Lustre remains the big daddy of distributed parallel filesystems but is notoriously difficult to set up and operate. 3FS aims to provide comparable or better performance with a more modern, manageable architecture. The system's 6.6 TiB/s throughput significantly outpaces Ceph's recently celebrated milestone of 1 TiB/s, achieved with a smaller cluster of 68 nodes.
Beyond Training: KVCache for Inference
Beyond training data access, 3FS also offers KVCache functionality, which optimizes LLM inference by caching key and value vectors from previous tokens in decoder layers.

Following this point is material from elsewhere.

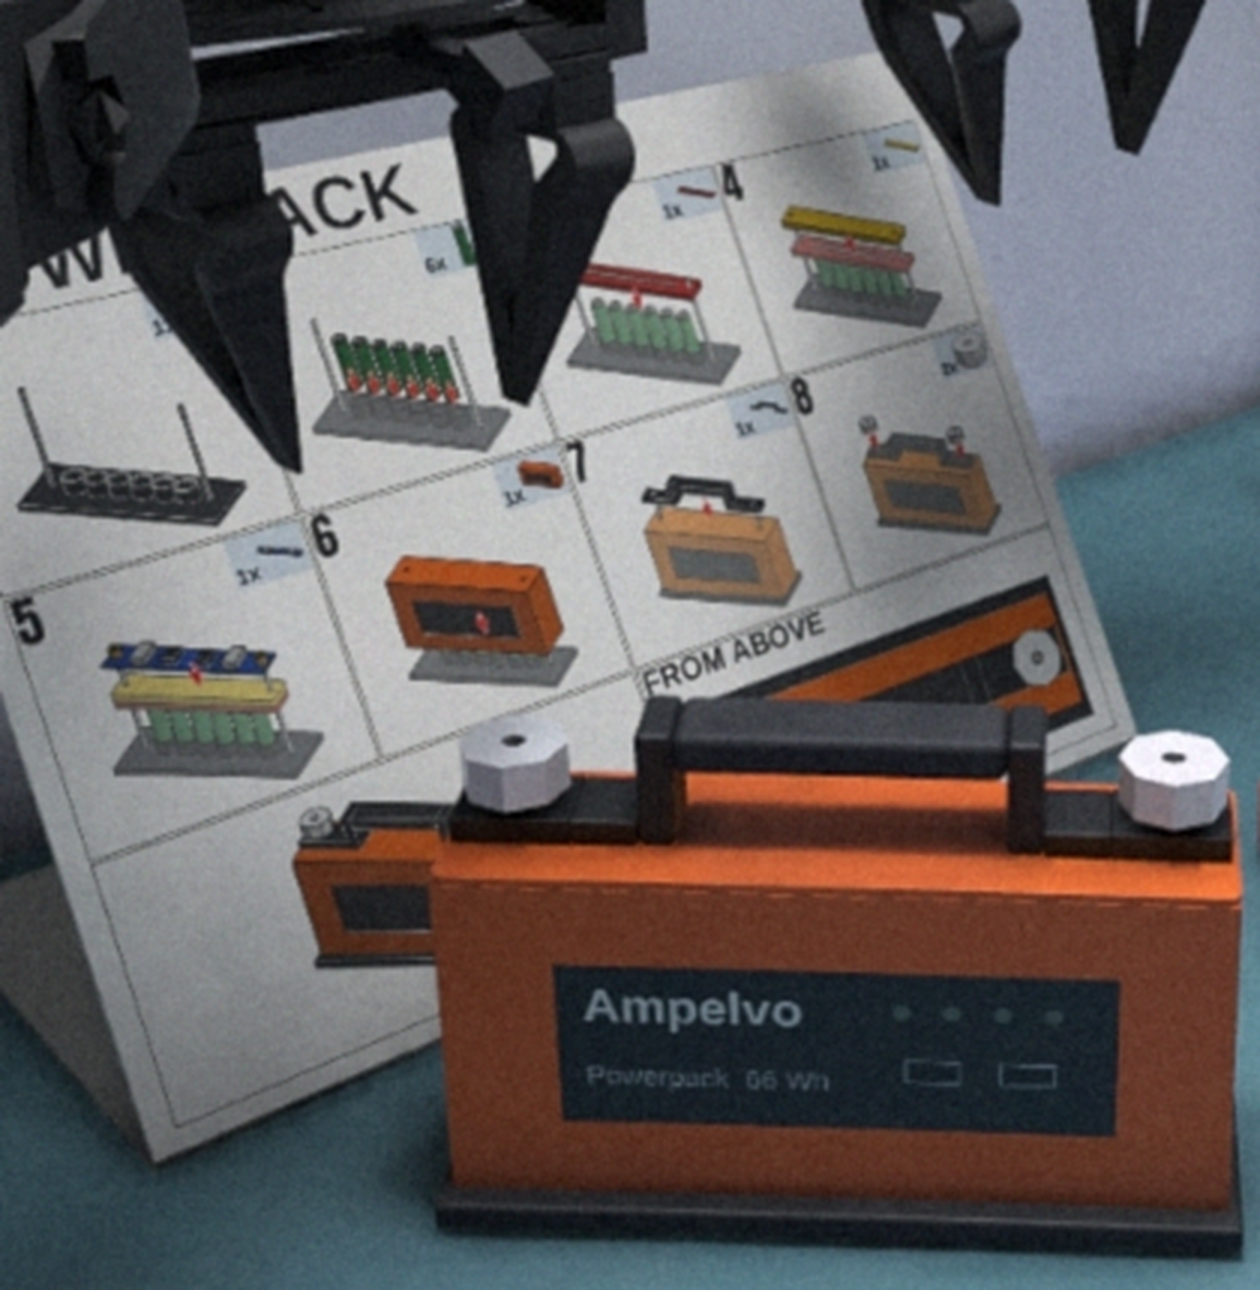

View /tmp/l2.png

This feature helps avoid redundant computations during inference, with benchmark results showing peak read throughput reaching up to 40 GiB/s.
This capability appears to be part of DeepSeek's strategy for cost-effective inference services, potentially explaining how they can offer competitive pricing on prompt cache hits.
The release of 3FS adds to DeepSeek's growing portfolio of infrastructure tools, following their recent publication of other components of their AI stack. As one commenter noted, the company's background in high-frequency trading, where performance is measured in nanoseconds rather than milliseconds, has likely influenced their approach to building high-performance AI infrastructure.
For organizations struggling with the high costs and performance limitations of existing solutions like AWS EFS, 3FS may represent a promising alternative, though its specialized nature means it's best suited for specific AI workloads rather than general-purpose storage needs.